El futbol es una industria, una pasión y para muchos, una religión. En el juego existe una liturgia de colores, himnos y ornamentos, centrada en el rodado de un balón entre feroces patadas. Del mundo del futbol nacen a cada momento historias, en ellas habitan personas, tramas, nudos, retornos y finales.

En la cancha la libertad, la afición y la maestría se juegan el todo por el todo. Y la vida encuadra las quimeras de los participantes: los que juegan, los que aplauden y los que sufren.

Hay literatura futbolística y literatos futboleros. Eduardo Sacheri, escritor argentino, es uno de ellos. Sus cuentos están llenos de futbol y también de humanidad. En sus líneas cada personaje es de carne y hueso, llenos de infancia; donde la amistad es un muro inquebrantable y el universo es representado por el balón, la familia y los lugares del barrio.  

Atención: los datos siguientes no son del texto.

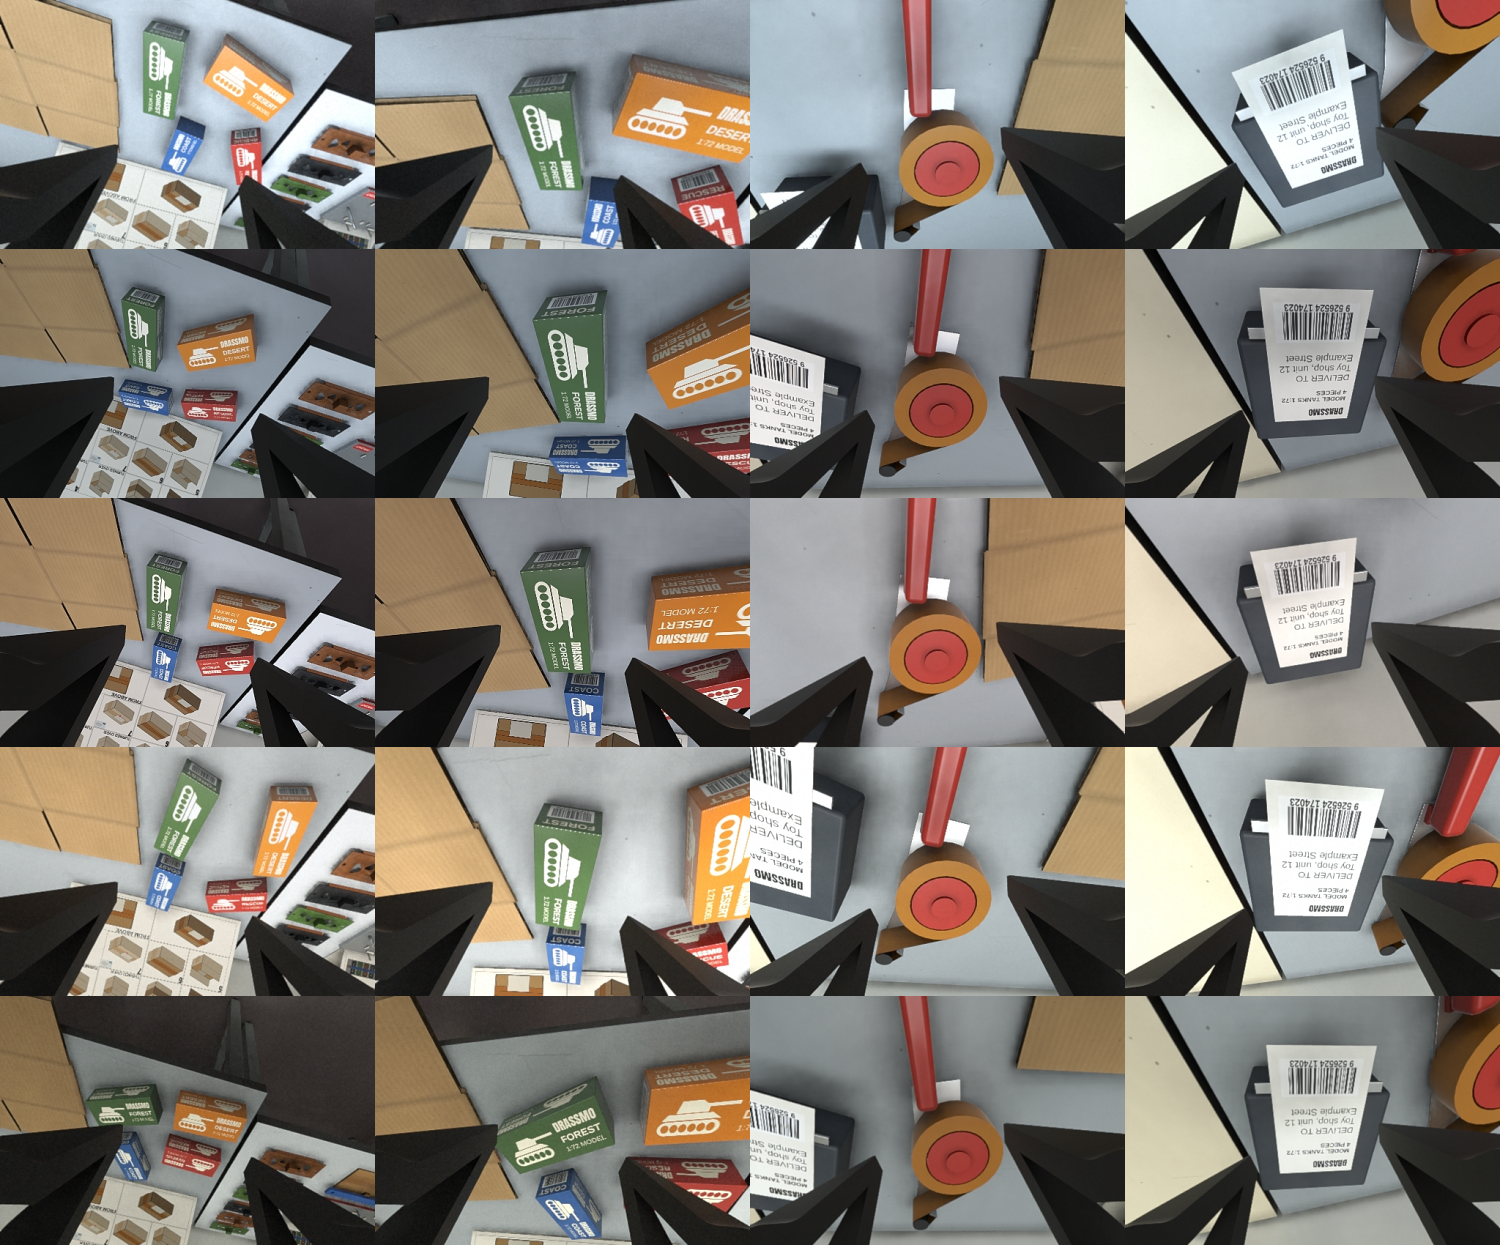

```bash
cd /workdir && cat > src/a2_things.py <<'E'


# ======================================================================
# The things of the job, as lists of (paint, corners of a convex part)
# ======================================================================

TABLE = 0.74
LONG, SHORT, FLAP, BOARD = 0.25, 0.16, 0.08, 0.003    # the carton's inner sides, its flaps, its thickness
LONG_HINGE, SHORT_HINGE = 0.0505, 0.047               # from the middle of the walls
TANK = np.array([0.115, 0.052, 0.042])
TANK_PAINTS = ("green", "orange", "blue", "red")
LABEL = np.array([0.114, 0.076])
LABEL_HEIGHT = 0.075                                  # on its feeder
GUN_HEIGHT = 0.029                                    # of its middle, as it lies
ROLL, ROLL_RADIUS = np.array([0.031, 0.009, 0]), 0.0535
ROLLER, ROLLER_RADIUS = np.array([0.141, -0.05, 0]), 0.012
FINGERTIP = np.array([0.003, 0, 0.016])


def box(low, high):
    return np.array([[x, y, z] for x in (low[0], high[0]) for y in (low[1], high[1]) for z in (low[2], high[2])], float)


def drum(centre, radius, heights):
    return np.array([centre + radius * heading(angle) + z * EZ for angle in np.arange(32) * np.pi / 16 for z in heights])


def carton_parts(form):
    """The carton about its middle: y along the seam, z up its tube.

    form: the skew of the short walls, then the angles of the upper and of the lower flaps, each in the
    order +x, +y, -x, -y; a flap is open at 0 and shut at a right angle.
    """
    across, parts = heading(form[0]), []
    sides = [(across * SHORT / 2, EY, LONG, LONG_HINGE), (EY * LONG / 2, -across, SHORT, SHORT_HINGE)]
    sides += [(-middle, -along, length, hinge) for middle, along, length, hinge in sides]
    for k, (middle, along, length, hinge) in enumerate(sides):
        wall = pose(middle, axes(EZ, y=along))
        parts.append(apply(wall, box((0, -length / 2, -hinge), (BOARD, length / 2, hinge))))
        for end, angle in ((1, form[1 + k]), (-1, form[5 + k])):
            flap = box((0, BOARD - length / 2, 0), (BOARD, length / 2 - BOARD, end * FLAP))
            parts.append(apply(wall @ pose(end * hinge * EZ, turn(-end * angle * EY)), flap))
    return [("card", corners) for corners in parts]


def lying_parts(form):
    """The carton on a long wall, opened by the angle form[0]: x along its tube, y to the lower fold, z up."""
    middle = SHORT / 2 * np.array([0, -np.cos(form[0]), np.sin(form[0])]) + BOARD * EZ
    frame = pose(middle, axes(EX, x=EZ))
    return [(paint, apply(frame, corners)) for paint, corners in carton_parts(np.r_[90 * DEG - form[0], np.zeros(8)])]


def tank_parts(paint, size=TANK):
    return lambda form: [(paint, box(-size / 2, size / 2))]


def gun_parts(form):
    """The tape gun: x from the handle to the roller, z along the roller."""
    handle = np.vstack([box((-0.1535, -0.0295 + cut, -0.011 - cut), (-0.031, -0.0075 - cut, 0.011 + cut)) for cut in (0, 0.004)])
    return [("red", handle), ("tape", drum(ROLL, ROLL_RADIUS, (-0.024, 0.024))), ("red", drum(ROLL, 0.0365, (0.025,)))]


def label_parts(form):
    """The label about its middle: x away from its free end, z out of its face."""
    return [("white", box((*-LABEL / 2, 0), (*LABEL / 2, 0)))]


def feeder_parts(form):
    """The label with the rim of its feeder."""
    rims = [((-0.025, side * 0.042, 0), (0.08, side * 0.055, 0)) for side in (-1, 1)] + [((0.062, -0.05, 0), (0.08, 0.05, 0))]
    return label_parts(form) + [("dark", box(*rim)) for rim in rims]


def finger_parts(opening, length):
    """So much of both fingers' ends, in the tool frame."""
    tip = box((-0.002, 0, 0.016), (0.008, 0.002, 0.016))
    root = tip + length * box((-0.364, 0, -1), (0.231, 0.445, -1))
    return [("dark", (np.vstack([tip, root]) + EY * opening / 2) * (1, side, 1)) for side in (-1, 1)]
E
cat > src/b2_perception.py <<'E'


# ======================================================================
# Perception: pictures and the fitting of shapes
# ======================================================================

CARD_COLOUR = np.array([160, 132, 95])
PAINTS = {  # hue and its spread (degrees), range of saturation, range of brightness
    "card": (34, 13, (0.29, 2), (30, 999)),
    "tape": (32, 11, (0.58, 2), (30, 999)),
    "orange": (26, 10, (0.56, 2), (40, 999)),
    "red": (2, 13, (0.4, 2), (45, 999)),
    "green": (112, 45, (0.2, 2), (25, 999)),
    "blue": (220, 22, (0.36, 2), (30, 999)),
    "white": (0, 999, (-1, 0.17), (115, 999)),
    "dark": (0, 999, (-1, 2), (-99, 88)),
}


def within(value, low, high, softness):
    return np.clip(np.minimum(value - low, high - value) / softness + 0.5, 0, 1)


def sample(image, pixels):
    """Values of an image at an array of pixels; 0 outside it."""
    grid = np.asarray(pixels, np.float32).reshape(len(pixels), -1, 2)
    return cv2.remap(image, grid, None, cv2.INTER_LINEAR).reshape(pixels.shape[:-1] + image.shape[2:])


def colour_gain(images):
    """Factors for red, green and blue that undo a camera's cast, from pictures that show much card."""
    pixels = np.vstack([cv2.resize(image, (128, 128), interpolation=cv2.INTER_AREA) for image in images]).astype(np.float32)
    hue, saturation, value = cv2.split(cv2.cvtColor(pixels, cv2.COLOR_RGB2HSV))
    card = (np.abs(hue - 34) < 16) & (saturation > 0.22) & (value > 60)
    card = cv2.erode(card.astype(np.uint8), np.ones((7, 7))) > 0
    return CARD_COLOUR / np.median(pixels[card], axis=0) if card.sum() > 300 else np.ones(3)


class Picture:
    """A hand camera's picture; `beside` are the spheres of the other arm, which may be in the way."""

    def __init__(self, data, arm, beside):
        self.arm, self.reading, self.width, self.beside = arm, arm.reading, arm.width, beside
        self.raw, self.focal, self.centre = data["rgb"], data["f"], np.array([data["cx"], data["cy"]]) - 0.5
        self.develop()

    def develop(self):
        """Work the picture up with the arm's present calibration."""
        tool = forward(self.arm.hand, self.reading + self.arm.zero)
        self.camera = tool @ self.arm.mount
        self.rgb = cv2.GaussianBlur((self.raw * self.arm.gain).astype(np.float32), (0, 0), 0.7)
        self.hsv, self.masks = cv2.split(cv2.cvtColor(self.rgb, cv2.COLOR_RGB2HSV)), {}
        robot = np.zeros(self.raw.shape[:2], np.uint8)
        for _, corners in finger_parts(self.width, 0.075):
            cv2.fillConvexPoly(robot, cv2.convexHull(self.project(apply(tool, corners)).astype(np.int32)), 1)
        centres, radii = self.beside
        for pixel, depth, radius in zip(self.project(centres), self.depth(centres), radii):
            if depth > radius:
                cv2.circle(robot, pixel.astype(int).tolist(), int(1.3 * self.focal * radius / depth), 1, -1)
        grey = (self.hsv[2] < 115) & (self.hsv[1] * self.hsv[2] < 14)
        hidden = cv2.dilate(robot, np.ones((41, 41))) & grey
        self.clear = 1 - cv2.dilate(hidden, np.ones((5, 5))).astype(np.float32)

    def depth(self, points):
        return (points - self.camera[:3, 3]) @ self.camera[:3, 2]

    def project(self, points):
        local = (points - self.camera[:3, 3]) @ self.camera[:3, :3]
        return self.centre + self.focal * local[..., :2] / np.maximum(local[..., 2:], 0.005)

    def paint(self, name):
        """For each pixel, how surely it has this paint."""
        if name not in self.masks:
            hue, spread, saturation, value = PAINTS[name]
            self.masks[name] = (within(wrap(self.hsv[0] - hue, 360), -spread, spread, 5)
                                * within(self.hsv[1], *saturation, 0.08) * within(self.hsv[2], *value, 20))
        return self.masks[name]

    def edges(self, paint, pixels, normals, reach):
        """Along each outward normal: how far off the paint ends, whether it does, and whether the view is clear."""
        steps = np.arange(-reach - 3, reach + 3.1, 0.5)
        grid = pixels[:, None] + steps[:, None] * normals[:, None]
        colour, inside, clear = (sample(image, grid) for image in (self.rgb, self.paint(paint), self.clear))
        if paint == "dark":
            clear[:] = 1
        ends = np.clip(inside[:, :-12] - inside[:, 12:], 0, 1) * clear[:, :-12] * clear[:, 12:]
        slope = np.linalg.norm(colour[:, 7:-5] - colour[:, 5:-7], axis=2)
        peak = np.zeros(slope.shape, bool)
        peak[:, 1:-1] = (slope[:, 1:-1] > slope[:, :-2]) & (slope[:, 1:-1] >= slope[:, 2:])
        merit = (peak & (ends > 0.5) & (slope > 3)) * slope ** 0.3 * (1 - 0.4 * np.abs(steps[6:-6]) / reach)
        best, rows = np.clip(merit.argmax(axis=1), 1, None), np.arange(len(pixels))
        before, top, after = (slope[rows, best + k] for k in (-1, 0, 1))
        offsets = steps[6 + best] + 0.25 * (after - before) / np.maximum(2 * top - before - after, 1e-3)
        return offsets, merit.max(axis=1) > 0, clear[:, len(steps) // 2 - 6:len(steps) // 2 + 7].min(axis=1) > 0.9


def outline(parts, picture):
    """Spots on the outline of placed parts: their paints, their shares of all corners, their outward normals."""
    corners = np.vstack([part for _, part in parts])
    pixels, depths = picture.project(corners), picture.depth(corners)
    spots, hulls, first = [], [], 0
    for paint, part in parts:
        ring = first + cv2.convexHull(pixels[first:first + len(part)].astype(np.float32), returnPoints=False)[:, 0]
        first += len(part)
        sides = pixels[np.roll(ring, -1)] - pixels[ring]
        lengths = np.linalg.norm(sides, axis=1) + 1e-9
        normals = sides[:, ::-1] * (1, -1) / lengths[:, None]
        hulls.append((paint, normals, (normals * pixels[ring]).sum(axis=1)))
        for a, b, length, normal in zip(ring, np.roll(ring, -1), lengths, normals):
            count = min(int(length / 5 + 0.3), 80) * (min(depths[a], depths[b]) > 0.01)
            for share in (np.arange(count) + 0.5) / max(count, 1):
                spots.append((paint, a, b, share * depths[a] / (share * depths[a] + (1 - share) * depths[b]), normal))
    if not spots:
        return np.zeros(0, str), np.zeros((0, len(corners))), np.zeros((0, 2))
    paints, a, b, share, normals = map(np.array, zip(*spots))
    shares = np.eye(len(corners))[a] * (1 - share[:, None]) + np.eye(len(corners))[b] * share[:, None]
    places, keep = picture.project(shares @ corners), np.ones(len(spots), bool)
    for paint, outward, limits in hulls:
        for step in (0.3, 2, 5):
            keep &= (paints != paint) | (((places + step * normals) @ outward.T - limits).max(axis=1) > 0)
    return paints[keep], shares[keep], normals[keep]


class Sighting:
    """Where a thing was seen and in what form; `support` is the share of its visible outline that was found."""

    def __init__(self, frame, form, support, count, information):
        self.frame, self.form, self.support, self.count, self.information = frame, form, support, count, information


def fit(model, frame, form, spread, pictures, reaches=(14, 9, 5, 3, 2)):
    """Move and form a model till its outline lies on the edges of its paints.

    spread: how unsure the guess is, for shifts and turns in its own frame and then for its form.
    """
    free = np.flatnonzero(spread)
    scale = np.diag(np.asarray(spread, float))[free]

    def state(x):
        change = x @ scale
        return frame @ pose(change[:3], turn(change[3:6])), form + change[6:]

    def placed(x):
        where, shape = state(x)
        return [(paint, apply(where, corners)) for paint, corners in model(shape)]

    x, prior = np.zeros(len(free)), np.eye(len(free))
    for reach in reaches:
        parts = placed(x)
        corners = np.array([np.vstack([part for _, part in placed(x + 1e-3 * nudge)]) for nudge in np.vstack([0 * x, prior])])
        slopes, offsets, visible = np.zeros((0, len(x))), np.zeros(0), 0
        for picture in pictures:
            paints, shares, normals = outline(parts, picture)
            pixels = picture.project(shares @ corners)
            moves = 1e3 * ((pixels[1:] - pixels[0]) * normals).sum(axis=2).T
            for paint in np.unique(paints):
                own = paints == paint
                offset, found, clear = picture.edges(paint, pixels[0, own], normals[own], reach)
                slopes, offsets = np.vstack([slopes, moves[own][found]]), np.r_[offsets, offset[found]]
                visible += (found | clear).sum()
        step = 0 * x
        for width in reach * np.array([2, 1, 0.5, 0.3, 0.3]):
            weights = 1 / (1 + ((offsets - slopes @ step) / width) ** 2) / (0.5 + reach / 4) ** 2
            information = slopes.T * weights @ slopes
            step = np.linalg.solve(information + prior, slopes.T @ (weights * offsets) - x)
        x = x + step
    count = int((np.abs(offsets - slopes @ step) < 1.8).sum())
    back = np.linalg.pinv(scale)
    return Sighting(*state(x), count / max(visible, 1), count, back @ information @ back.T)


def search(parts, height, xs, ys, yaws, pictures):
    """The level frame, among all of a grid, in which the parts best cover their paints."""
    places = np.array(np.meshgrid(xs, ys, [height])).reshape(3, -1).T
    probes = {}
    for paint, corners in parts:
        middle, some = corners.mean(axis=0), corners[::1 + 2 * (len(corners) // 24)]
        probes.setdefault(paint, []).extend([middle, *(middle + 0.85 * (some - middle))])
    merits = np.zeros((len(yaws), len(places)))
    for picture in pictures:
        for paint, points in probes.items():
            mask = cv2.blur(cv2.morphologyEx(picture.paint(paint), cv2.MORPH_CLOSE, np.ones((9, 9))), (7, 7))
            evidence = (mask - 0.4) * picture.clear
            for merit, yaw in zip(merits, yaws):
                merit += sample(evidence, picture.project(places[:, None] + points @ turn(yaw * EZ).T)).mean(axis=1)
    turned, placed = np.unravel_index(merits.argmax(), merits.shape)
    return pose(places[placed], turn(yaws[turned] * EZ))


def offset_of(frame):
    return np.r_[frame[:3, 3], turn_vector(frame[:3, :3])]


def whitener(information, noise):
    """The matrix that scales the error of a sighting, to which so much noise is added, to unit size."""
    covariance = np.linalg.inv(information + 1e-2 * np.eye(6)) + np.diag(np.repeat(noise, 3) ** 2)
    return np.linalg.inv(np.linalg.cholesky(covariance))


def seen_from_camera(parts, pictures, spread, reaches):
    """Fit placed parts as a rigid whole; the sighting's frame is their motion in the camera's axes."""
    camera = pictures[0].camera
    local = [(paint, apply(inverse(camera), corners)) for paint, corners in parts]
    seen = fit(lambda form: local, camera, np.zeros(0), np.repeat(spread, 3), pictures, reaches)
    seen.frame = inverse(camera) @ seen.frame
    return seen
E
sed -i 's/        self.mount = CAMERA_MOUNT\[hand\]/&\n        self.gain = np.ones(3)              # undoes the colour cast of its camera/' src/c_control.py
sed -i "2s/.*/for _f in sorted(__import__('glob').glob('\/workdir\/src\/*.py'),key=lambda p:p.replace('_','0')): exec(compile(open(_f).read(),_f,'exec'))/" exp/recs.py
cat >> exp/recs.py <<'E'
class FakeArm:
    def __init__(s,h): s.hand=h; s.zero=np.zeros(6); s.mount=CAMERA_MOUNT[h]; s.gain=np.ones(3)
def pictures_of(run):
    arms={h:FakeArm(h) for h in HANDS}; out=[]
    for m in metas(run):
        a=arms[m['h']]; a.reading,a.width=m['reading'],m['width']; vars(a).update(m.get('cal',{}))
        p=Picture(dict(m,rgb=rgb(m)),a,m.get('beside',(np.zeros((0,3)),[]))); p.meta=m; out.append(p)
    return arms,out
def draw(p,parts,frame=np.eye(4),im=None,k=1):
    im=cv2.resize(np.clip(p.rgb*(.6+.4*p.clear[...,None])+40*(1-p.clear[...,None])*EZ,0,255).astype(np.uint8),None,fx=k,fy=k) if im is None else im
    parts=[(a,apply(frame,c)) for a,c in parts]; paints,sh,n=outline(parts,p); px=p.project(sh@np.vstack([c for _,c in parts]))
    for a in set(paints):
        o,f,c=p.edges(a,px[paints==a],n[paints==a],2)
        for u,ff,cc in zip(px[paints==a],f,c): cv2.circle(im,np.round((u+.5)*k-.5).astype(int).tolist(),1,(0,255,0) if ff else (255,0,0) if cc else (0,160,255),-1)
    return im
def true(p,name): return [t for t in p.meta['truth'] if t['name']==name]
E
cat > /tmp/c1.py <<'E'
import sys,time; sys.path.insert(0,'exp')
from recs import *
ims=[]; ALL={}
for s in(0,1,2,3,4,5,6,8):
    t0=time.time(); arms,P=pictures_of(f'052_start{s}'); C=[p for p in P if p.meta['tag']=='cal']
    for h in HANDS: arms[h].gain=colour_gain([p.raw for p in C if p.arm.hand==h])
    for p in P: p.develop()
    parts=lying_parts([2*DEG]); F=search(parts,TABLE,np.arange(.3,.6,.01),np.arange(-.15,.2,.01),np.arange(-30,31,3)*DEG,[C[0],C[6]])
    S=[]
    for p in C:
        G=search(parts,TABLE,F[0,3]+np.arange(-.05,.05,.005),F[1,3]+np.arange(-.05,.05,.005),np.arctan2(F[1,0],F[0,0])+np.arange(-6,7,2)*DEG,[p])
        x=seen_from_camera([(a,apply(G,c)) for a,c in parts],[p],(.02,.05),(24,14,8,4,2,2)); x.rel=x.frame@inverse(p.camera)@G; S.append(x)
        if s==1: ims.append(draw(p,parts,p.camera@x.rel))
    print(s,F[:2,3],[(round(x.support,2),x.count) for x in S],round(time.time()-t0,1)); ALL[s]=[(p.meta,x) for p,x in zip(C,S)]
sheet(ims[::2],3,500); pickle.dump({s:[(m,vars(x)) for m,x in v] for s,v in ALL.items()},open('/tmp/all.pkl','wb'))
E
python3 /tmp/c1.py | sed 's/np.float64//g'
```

Entre sus relatos, la maestría de Me van a tener que disculpar, Una sonrisa exactamente así, Esperándolo a TitoUn viejo que se pone de pie, a mí, que no soy precisamente conocedora de penales o tiros de esquina, me ha llegado hasta la médula. Existe la literatura cursi, la de Sacheri no lo es. Su lectura me ha permitido mirar de frente a la pasión humana, al dolor por los seres queridos y a la impotencia ante los eventos donde la justicia es el personaje ausente. Porque cuando se pierde no hay quien lo consuele a uno. En México hemos perdido el agua y, quizá, muy pocos habrán reparado en ello.

Perdiste

“Tal vez hasta te preguntes si no es posible que sea más grande la tristeza que te gobierna cuando perdés que la alegría que te asalta cuando ganás. Y si eso es cierto, estás haciendo un pésimo negocio. Con tu club, con el fútbol, con tu vida.

Si me trasladás el interrogante a mí, te aconsejaría que no te metas hoy, nada menos que hoy, en semejantes honduras. No tenés el equilibrio emocional necesario para pensar las cosas y sacar conclusiones más o menos coherentes.

Estás sin ganas. Ni de mate, ni de charla, ni de asado, ni de sol. No importa que tengas una familia que te quiere, un trabajo que les da de comer, una salud que te permite pensar que todo marcha como debiera. No importa, o al menos no te alcanza.

Porque perdiste.

Así de simple.” E. Sacheri

Al mundo le quedan muchos días de futbol y no puedo menos que pensar en las historias que Sacheri ha creado para todos los que aprecian la literatura, no solo para quienes gustan del futbol. Durante los próximos días habrá triunfos y habrá derrotas, no solo en la cancha. En la vida, las historias no terminan nunca, en ella, los giros y las tramas son de largo alcance. En estos días de verano, ojalá que, por lo menos, la buena literatura nos acompañe.